Why Forecasting Needs a New Playbook in 2026 

Forecasting
Inventory used to be a problem you could solve with experience, intuition and a spreadsheet. That time has passed. In 2026, accuracy, visibility and speed are now the difference between profitable growth and operational strain. Across retail, wholesale and distribution, we are seeing some similarities. Businesses that rely on outdated forecasting methods are experiencing stockouts, surplus, rising working capital and unpredictable lead times. Those that invest in accurate forecasting and integrated planning are improving margins, stabilising cash flow and reducing operational firefighting. Partners like MicrosoftWiise and Netstock, have all highlighted this shift — showing that inventory intelligence will be one of the most important strategic capabilities for mid-market businesses in 2026.  

Why Forecasting Has Become a Leadership Priority 

Netstock’s recent analysis of mid-market supply chains shows that more than 50 percent of businesses are carrying excess stock they cannot sell, while simultaneously losing sales due to stockouts. The root cause is almost always the same: fragmented systems, lack of visibility and forecasting processes that cannot keep up with demand volatility. Microsoft’s global retail data reinforces this.

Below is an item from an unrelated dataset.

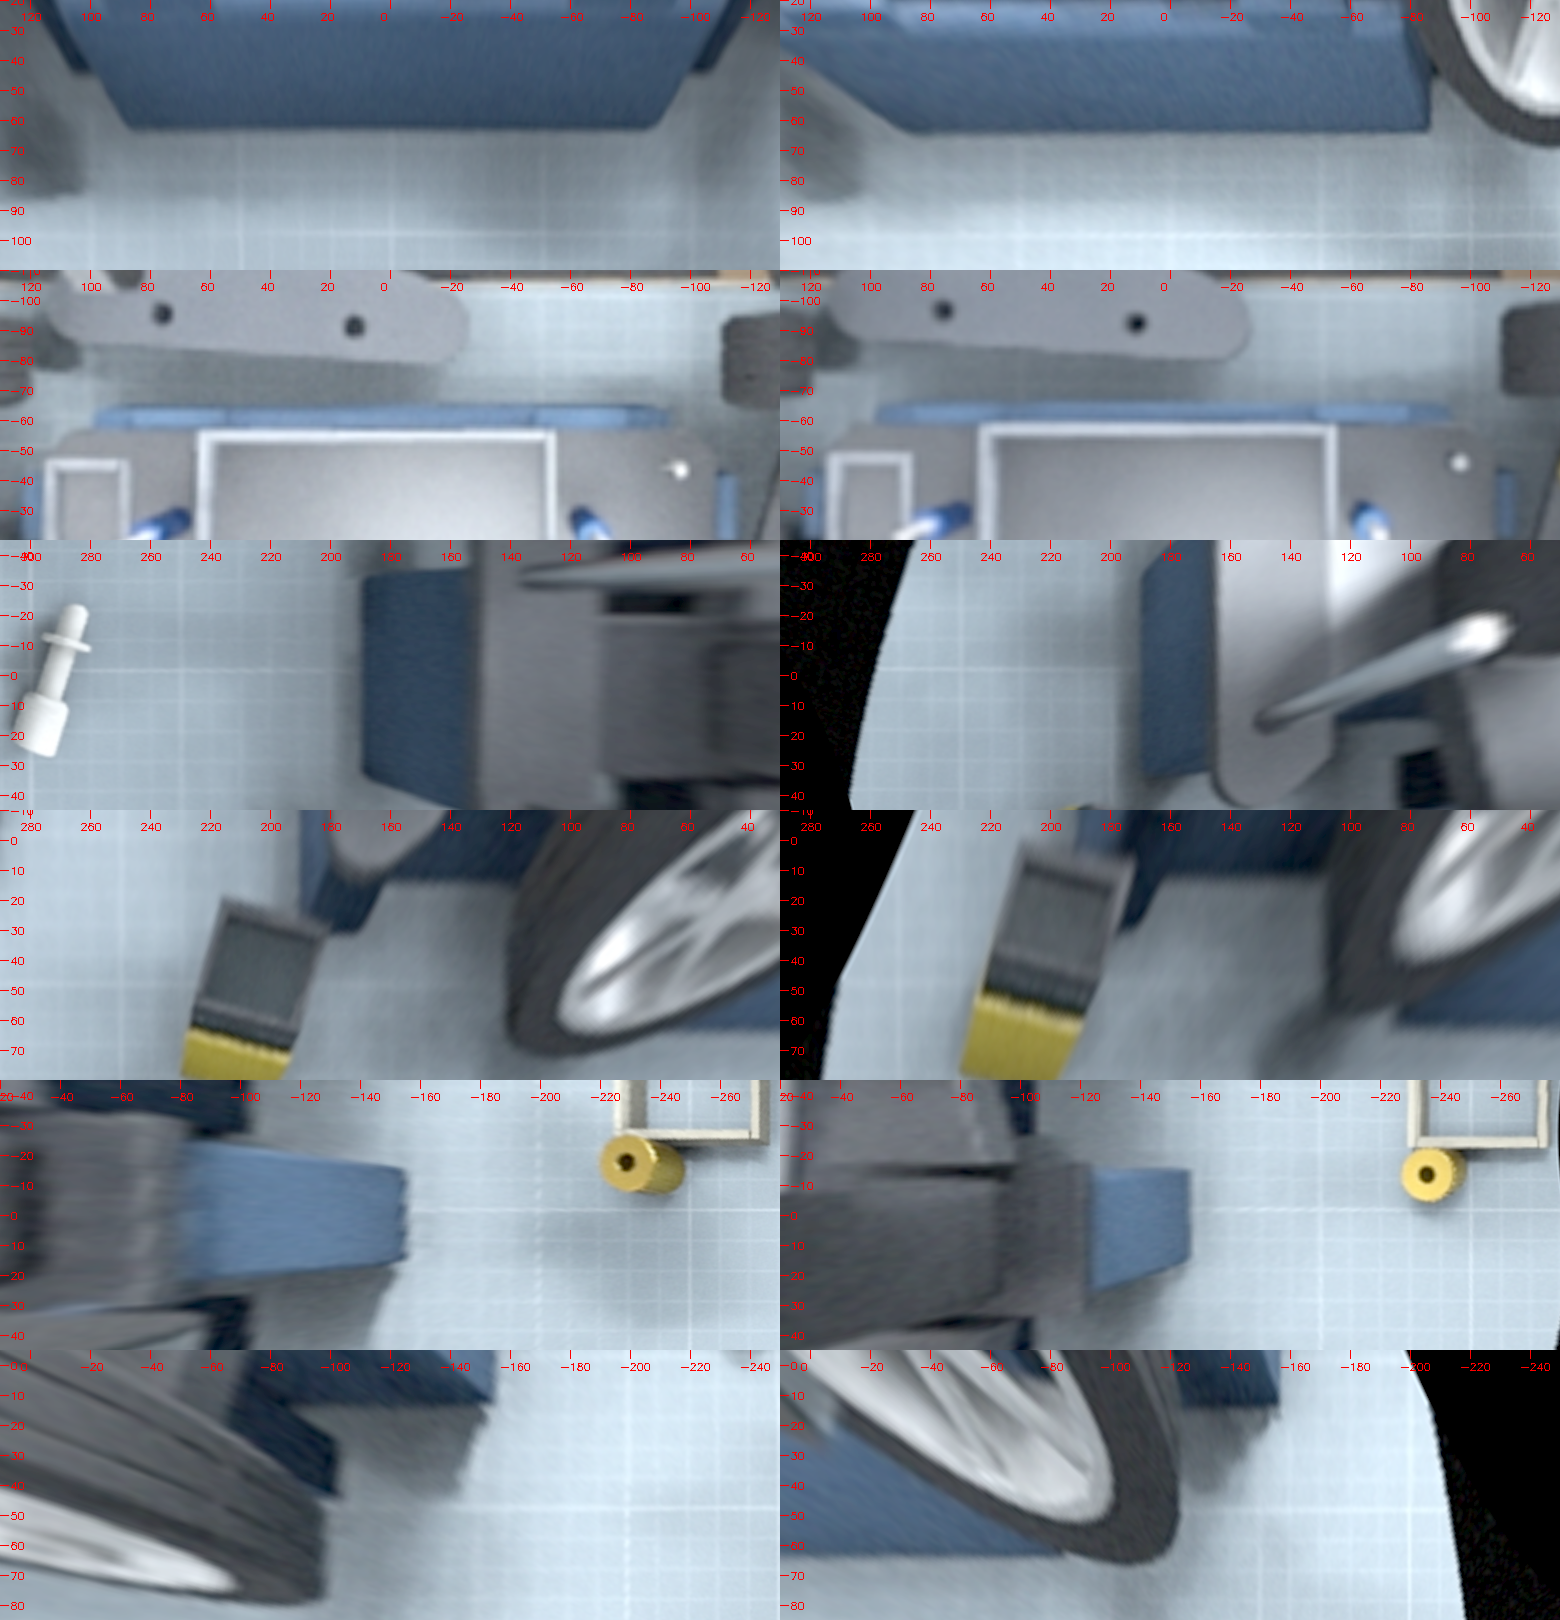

Retailers with integrated planning systems have improved inventory turns by up to 30 percent while reducing working capital strain. These are not marginal gains. They represent a fundamental shift in performance. When forecasting fails, the impact is immediate: 
  • Capital becomes trapped in slow-moving stock. 
  • Cash flow weakens. 
  • Customer experience suffers. 
  • Promotions become reactive rather than strategic. 
  • Transport, warehousing and logistics become harder to control. 
This is no longer an operational nuisance. It is a leadership risk.  

The Forecasting Challenges We Kept Seeing in 2025 

Working with retail and distribution businesses around Australia and New Zealand, a consistent set of issues emerged: 
  1. Over-reliance on spreadsheets
Spreadsheets were never designed for multi-location, multi-channel forecasting. They break under complexity and lack real-time visibility. 
  1. Fragmented systems
When POS, eCommerce, warehouse and finance systems do not talk to each other, forecasting becomes guesswork. 
  1. No clear demand signal
Promotions, seasonality, supplier constraints and market changes often sit in separate systems. The result is noise rather than insight. 
  1. Slow reporting cycles
By the time a team reviews the numbers, the opportunity or the risk has already passed. These challenges are especially painful for retailers dealing with: 
  • Growing online demand 
  • Click and collect 
  • Store-to-store transfers 
  • Multi-entity operations 
  • Complex supply networks 
The answer is not more manual effort. It is a system designed to connect, simplify and predict.  

How Leading Organisations Are Fixing the Problem Moving to unified ERP platforms like Microsoft Dynamics 365 Business Central

This creates one version of the truth across ordering, finance, fulfilment, transfers and sales. When data is unified, forecasting becomes grounded in reality rather than assumption.Adding advanced forecasting tools like Netstock

Netstock’s strength is its ability to turn complex data into clear, actionable inventory plans. It removes the guesswork by highlighting: 
  • Which items are overstocked 
  • Which are at risk 
  • What to order and when 
  • Which suppliers are causing delays 
This transforms forecasting from reactive number-crunching into strategic planning.
Using cloud solutions recommended by partners like Wiise
Wiise’s research shows that Australian mid-market businesses adopting integrated cloud systems increase inventory accuracy and reduce operational cost variability. Their findings emphasise that you cannot scale modern retail or distribution operations on disconnected technology.
Empowering finance to lead forecasting conversations
When forecasting becomes a finance-led discipline rather than an operational back-office task, working capital, margins and growth become aligned. This is where transformation becomes meaningful.  

Why 2026 Will Reward Businesses With Inventory Intelligence 

Businesses with accurate forecasting will: 
  • Protect margins 
  • Reduce emergency freight 
  • Cut unnecessary holding costs 
  • Respond faster to market changes 
  • Improve supplier relationships 
  • Make promotional planning far more accurate 
Most importantly, they will build predictable, stable foundations for growth. Businesses without this capability will face another year of firefighting, capital strain and decision blind spots.